Se você estiver analisando informações que mudam rapidamente, decida quantos e quais dados históricos serão relevantes. Você pode incluir todos os dados, um volume específico de dados ou dados de uma determinada janela de tempo. Selecione uma abordagem apropriada para o problema que você está resolvendo. Lembre-se que IA está em constante evolução e sua estratégia pode evoluir à medida que sua solução amadurece. Se você estiver correlacionando ações com o tempo, considere cuidadosamente a janela para suas séries temporais. Se você estiver prevendo níveis de estoque, alguns meses de dados não conseguirão capturar uma variação sazonal significativa.

Por outro lado, para usar um algoritmo de previsão que identifica que os sinais vitais de um indivíduo na UTI estão se deteriorando, e com isso acionar uma intervenção médica, a pressão arterial deste indivíduo no mês passado não será muito relevante. Entenda se os efeitos periódicos podem impactar seu sistema e valide se seus modelos e previsões se baseiam em vários ciclos do período típico que você está modelando.

Além disso, gerenciamento e segurança de dados são componentes críticos de uma estratégia de dados. Os dados pessoais são protegidos por legislação e você deve armazená-los com segurança. Pode ser necessário criptografar dados quando armazenados, bem como ao transmiti-los entre sistemas. Pode ser vantajoso separar os dados pessoais do seu repositório de dados principal, para que você possa aplicar um nível de segurança mais alto sem afetar o acesso da sua equipe a outros dados.

Registre todas as solicitações de acesso com a identidade do solicitante e os detalhes dos dados extraídos. Contrate terceiros para realizar testes de penetração para validar a segurança de seus sistemas. Se um indivíduo pedir demissão ou for demitido, revogue imediatamente o acesso a todos os sistemas confidenciais, incluindo seus dados. E valide que sua equipe está ciente da legislação e das políticas de segurança e privacidade implementadas.

Como vemos temos muito mais coisas em projetos de IA que apenas algoritmos sofisticados.
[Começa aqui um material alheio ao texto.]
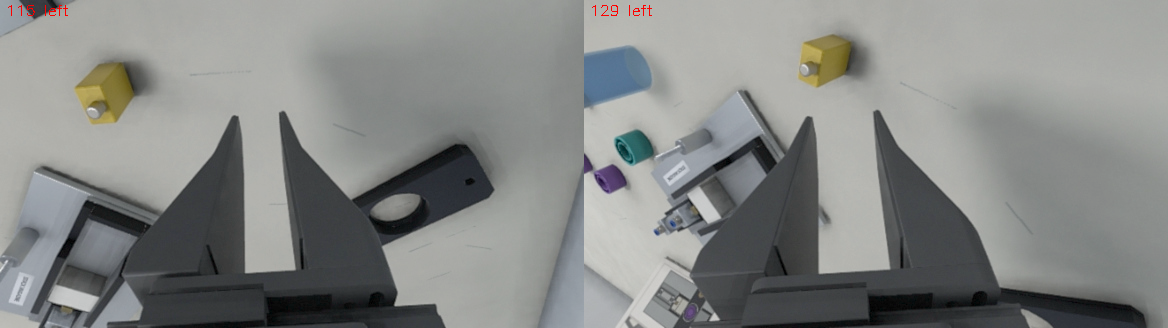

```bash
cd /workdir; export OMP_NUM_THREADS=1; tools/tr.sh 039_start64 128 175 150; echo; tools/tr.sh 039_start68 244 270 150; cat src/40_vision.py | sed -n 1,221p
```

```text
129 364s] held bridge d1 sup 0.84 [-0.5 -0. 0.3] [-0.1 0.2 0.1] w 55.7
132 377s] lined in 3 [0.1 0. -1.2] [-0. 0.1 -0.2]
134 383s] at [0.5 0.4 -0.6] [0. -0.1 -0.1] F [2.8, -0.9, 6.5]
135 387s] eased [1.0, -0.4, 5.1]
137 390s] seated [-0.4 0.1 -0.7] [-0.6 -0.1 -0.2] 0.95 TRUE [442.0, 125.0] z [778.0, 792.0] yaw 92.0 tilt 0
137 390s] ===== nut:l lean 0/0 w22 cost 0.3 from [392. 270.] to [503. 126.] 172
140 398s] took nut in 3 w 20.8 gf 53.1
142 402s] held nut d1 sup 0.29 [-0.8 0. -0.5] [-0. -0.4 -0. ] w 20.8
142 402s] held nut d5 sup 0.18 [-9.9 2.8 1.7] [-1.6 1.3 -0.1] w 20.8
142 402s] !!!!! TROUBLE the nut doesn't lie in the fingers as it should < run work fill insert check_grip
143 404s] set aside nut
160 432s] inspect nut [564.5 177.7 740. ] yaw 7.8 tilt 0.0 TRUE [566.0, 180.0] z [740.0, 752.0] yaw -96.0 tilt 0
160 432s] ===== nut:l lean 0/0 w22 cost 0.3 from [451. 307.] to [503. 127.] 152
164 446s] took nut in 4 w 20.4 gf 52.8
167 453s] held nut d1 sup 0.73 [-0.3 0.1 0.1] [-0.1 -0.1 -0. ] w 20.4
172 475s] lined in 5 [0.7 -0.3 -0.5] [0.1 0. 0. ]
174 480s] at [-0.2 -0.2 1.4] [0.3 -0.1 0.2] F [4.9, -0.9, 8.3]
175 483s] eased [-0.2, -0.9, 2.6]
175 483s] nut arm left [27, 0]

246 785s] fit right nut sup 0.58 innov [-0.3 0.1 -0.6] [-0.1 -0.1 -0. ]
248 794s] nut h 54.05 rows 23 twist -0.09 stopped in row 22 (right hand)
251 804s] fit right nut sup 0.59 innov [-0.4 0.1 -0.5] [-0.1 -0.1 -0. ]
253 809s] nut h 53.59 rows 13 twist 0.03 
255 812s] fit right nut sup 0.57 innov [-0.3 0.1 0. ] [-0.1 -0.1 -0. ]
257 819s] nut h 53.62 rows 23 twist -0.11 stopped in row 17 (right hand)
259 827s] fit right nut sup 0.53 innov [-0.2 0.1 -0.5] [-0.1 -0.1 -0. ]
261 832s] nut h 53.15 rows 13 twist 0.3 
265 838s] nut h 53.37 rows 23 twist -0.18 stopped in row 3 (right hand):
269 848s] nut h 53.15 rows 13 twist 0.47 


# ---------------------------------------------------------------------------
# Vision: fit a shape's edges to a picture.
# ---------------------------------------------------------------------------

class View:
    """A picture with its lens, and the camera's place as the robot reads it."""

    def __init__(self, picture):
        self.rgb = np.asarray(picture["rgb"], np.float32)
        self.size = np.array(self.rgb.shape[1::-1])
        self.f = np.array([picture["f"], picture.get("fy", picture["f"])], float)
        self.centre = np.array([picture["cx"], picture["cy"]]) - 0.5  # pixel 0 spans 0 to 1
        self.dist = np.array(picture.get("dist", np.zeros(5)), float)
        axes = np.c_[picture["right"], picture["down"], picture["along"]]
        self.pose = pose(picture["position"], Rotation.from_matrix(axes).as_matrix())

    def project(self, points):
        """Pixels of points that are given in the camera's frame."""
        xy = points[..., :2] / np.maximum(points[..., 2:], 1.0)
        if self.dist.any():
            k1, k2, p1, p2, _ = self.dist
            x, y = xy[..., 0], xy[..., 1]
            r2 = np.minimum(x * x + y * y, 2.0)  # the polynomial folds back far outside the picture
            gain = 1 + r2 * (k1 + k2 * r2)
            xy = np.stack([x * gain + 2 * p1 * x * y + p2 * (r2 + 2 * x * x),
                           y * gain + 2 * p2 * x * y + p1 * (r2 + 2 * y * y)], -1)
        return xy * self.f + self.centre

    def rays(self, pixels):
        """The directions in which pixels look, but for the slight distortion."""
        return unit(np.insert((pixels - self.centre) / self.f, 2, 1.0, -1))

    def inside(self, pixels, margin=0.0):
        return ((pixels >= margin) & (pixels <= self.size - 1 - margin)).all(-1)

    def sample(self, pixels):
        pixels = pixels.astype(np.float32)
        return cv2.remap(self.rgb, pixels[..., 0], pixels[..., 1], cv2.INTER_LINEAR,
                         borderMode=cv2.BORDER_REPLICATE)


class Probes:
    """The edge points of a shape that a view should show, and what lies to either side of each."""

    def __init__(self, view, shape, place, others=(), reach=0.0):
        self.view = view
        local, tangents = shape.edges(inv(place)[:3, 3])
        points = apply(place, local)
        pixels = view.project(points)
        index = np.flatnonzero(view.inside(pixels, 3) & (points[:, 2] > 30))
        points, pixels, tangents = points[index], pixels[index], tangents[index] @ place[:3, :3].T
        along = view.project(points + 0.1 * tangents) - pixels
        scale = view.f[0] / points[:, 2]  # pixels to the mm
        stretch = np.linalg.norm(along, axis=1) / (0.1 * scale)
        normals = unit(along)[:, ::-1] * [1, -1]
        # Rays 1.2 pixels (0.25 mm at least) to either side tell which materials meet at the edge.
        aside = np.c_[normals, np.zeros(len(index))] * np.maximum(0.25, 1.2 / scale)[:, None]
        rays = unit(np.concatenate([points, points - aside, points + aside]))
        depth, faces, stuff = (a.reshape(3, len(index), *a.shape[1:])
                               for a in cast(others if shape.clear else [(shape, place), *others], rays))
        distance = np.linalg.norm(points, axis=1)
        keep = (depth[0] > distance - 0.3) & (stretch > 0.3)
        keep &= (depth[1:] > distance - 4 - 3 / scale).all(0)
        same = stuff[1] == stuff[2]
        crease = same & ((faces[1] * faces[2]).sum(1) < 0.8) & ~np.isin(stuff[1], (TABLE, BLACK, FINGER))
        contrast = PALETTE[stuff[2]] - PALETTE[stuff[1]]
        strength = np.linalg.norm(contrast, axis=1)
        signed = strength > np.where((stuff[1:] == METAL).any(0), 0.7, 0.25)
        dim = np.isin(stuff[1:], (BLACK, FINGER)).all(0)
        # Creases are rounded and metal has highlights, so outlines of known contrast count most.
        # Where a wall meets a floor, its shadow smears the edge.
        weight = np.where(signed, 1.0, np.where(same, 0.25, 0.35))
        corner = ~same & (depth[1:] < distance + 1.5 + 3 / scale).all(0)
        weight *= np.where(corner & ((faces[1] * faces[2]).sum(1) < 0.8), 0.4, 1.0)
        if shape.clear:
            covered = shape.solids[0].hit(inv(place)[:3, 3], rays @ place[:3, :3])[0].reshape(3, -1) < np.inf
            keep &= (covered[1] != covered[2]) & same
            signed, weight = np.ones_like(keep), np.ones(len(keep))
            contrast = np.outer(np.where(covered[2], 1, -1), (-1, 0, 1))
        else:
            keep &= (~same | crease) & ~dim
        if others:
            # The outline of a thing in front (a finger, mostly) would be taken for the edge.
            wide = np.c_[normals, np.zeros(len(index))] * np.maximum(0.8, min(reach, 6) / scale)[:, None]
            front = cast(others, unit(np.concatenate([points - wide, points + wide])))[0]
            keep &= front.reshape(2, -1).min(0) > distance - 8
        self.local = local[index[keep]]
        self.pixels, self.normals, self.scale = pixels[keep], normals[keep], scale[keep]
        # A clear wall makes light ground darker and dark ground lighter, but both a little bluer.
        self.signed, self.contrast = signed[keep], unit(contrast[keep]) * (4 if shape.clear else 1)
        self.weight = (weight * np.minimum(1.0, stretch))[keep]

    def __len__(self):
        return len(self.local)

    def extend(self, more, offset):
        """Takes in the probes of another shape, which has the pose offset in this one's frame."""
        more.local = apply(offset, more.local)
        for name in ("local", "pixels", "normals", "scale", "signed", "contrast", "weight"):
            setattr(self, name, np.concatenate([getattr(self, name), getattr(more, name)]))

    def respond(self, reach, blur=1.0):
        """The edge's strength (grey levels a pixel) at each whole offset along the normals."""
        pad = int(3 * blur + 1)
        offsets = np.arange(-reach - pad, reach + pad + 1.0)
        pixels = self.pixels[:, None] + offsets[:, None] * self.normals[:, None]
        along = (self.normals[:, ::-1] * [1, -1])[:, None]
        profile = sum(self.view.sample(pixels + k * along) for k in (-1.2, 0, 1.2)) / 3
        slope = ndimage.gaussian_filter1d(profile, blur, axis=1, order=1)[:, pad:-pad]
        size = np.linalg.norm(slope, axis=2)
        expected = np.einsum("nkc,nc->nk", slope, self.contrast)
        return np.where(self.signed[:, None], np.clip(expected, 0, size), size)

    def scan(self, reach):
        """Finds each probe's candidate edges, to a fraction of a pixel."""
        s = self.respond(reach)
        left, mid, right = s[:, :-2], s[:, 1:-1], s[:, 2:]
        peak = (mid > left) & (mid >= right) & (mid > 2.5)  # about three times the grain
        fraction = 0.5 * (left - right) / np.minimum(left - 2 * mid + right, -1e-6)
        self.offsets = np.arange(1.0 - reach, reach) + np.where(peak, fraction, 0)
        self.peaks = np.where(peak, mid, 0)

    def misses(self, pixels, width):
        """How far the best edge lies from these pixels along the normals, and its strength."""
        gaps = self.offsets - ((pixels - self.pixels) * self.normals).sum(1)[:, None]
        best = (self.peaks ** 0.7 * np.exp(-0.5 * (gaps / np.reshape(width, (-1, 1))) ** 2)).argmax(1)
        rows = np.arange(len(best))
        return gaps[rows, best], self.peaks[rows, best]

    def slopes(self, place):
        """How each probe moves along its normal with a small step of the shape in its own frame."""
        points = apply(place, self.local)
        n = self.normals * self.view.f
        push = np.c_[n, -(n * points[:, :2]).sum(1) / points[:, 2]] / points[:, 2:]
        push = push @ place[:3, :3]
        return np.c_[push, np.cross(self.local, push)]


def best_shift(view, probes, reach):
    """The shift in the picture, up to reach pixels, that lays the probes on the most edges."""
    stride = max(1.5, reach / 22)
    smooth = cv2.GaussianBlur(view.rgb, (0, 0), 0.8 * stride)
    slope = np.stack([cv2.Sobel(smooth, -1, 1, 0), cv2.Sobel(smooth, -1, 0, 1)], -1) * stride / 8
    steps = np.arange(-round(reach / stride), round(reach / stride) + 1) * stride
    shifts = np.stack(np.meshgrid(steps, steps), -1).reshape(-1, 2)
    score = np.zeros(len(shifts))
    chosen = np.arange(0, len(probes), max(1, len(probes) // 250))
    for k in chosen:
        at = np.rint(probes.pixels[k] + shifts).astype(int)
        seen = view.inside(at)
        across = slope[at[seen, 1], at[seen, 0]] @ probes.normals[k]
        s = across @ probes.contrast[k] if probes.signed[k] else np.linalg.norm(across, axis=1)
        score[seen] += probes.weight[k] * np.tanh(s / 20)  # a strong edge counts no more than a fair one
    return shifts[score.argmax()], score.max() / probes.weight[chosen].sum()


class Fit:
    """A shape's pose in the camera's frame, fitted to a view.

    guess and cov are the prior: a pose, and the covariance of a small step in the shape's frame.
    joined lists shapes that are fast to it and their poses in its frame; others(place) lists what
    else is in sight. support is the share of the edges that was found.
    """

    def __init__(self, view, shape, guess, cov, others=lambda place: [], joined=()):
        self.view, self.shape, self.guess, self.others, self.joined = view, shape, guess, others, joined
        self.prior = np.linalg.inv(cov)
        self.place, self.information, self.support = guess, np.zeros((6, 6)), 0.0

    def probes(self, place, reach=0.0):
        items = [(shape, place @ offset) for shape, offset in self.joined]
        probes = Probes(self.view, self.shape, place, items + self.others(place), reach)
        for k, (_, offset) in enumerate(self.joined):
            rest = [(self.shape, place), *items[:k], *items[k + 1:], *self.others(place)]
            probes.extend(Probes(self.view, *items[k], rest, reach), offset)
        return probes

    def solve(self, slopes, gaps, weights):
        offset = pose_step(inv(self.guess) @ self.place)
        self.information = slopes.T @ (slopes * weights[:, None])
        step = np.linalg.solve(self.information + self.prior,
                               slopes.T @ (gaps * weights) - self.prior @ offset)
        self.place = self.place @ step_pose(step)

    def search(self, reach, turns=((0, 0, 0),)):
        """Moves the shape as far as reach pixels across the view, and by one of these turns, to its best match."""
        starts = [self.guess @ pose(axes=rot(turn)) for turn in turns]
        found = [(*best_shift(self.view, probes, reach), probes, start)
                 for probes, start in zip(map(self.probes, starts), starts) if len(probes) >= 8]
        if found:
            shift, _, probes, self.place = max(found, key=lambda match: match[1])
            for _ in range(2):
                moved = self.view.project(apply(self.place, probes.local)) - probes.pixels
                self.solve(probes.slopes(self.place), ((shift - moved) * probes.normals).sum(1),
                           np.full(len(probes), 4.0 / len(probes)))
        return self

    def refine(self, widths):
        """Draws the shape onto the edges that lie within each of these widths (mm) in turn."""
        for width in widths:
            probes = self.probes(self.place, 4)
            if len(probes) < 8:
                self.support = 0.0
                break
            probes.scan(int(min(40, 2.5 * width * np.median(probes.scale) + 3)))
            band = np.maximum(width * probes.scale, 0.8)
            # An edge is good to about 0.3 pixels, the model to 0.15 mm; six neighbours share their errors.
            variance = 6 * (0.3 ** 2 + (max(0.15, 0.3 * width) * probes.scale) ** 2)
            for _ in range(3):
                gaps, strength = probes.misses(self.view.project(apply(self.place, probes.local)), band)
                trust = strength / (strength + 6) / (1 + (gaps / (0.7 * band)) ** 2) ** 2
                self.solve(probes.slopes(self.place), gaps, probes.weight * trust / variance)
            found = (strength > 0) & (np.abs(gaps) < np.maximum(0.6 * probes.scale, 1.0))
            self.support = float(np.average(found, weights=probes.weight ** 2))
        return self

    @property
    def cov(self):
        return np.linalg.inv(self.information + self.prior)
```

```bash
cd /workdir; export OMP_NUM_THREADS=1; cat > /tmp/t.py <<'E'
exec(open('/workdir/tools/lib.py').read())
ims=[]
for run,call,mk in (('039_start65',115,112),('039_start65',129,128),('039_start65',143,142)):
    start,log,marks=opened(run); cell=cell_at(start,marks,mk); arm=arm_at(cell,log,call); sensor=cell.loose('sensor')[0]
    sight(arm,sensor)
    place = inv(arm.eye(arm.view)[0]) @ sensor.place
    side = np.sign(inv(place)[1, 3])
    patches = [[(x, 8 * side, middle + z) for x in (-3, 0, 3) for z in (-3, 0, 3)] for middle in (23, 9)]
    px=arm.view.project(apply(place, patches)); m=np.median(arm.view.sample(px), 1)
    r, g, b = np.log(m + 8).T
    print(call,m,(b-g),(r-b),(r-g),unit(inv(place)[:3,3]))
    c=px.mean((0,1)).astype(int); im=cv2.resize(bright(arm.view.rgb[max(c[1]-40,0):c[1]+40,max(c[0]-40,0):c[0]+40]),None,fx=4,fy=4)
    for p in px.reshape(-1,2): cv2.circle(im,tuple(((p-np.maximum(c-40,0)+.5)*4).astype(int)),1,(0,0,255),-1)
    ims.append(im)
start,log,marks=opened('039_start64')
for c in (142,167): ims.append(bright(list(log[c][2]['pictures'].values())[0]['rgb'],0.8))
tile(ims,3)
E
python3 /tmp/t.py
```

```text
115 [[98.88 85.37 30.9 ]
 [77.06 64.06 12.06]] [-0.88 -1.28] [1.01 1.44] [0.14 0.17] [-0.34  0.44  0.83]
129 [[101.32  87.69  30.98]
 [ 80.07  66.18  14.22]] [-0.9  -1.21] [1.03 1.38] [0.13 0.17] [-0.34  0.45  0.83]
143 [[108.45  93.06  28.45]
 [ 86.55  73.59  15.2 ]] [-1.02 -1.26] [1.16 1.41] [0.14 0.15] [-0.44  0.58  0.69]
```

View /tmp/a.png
Não esqueça da governança de dados e tenha material humano e tecnológico preparado e adequado para que os projetos de IA sejam fonte de satisfação e resultados positivos para a empresa, não de dor de cabeça e insatisfação. Lembre-se que quanto mais cedo você gerenciar seus dados, mais cedo obterá os benefícios e quanto mais tarde fizer isso, mais alto será o custo da correção.

*Cezar Taurion é Partner e Head of Digital Transformation da Kick Corporate Ventures e presidente do i2a2 (Instituto de Inteligência Artificial Aplicada). É autor de nove livros que abordam assuntos como Transformação Digital, Inovação, Big Data e Tecnologias Emergentes. Professor convidado da Fundação Dom Cabral. Antes, foi professor do MBA em Gestão Estratégica da TI pela FGV-RJ e da cadeira de Empreendedorismo na Internet pelo MBI da NCE/UFRJ.